街のあちらこちらでビルが溶け、人が死ぬ世紀末な世界。
その中に、革ジャンをハードに着こなすクールガイがいた。
男の名前はウヴァ。八百年の眠りから蘇りし、人の欲望から産み出された怪物・グリードの一人だ。

ウヴァは逃げ惑う人々を、品定めをするかのように冷静に観察する。
いや、事実ウヴァがしているのは品定めに他ならない――どの人間が、最も強い欲望を持っているのかを、ウヴァは見極めようとしているのだ。
ウヴァ達グリードは、人間の欲望からヤミーと呼ばれる生命体を作り出すことができる。
バトルロワイアルのルールの一つ、二人以上三人以下での行動義務を遵守するため、彼は誰よりも欲望にまみれた人間からヤミーを作ろうとしていた。

「わっ! ご、ごめんなさいっ!」

そして、程無くしてウヴァは求めていた人材を発見する。
小柄なツインテールの少女が、蹴躓いてウヴァにぶつかった。
おとなしそうな少女だったが、ウヴァにはわかる。目の前の少女は、人並み外れた欲望を内に秘めている、と。
ウヴァは何処からともなく銀色のメダル――セルメダルを取り出すと、不安そうにウヴァを見つめる少女にそれを向ける。

「その欲望、解放しろ」
「え?」

途端、少女の脳天にメダルが吸い込まれ――少女の小さな体躯を二つに割き、中から包帯を全身に纏った怪物が姿を現した。

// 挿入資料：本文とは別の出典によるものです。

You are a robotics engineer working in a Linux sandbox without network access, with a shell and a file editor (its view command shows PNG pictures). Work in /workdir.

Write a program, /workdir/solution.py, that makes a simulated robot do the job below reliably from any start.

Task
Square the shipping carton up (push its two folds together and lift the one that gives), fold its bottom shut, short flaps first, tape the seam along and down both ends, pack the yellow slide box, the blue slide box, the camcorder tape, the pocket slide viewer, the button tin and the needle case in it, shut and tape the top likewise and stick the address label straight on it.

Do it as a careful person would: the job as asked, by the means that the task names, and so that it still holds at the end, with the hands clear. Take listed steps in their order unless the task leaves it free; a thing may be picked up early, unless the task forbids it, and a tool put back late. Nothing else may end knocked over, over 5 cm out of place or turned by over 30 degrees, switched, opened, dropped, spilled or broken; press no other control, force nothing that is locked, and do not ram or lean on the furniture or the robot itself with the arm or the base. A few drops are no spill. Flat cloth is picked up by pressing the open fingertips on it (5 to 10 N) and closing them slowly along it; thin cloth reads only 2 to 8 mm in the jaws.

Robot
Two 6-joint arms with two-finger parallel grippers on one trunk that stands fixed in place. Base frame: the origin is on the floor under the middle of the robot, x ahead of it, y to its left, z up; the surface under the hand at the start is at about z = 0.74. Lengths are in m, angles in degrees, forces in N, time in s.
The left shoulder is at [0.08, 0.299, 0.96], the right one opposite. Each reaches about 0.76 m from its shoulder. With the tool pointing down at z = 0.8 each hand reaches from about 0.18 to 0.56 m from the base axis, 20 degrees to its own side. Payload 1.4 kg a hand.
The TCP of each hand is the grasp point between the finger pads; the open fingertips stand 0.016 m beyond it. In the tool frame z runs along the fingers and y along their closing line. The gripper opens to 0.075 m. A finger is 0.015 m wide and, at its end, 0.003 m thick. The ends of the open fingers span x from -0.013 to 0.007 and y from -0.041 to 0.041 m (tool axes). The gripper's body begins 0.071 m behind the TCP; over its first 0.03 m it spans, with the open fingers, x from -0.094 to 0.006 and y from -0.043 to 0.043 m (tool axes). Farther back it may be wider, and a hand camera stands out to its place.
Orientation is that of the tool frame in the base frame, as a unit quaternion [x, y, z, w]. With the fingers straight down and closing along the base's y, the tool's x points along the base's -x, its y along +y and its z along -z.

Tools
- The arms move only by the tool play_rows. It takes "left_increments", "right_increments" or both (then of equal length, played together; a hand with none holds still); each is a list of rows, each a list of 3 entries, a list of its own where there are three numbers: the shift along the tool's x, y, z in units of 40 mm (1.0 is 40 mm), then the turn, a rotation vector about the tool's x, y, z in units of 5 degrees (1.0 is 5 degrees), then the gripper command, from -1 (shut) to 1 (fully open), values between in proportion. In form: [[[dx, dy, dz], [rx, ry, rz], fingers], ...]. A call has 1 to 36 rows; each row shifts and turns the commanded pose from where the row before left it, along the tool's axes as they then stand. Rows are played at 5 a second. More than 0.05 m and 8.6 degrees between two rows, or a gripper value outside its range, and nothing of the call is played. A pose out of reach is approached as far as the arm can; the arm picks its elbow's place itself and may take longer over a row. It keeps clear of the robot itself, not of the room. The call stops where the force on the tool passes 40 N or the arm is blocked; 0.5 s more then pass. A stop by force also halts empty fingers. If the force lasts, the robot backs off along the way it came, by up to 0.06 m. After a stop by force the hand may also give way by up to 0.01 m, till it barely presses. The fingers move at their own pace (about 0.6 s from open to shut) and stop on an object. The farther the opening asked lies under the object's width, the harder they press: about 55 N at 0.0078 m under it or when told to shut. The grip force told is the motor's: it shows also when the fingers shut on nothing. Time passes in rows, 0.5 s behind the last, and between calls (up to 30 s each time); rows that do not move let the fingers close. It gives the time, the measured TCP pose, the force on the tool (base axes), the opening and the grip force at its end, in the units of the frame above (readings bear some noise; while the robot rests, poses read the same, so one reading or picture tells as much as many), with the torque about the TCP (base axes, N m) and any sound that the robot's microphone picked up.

自分が産み出した醜悪な化け物に、悲鳴を上げる少女。それを承けて愉快そうに笑うウヴァ。背景で人知れず殺されているタケシ。

そして。






少女――小早川ゆたかは、幼い頃から病弱だった。
貧血などで倒れたことは何十回あるか見当もつかないし、入院だって幾度と無くしてきた。
危うく命を失いかけたことだって、一度や二度では無い。

故に、彼女にとって『死』とは身近なものであり。
彼女はずっとそれを恐れ、そして思い続けていた。

『死にたくない』と。






足元に散らばる、数百数千枚の銀色のメダル。
僅かに緑色のものも混じったそれは、自分に『何かをした』男の成れの果てだ。

自分が産んだ怪物は、そのまま目の前にいた男に襲いかかると、胸を貫き、腕を割き、足を割き、首を有り得ない方向へ捻って殺してしまった。
恐らく男は人間では無かったのだろうけれど、人間であろうと無かろうとこれではもうお仕舞いだろう。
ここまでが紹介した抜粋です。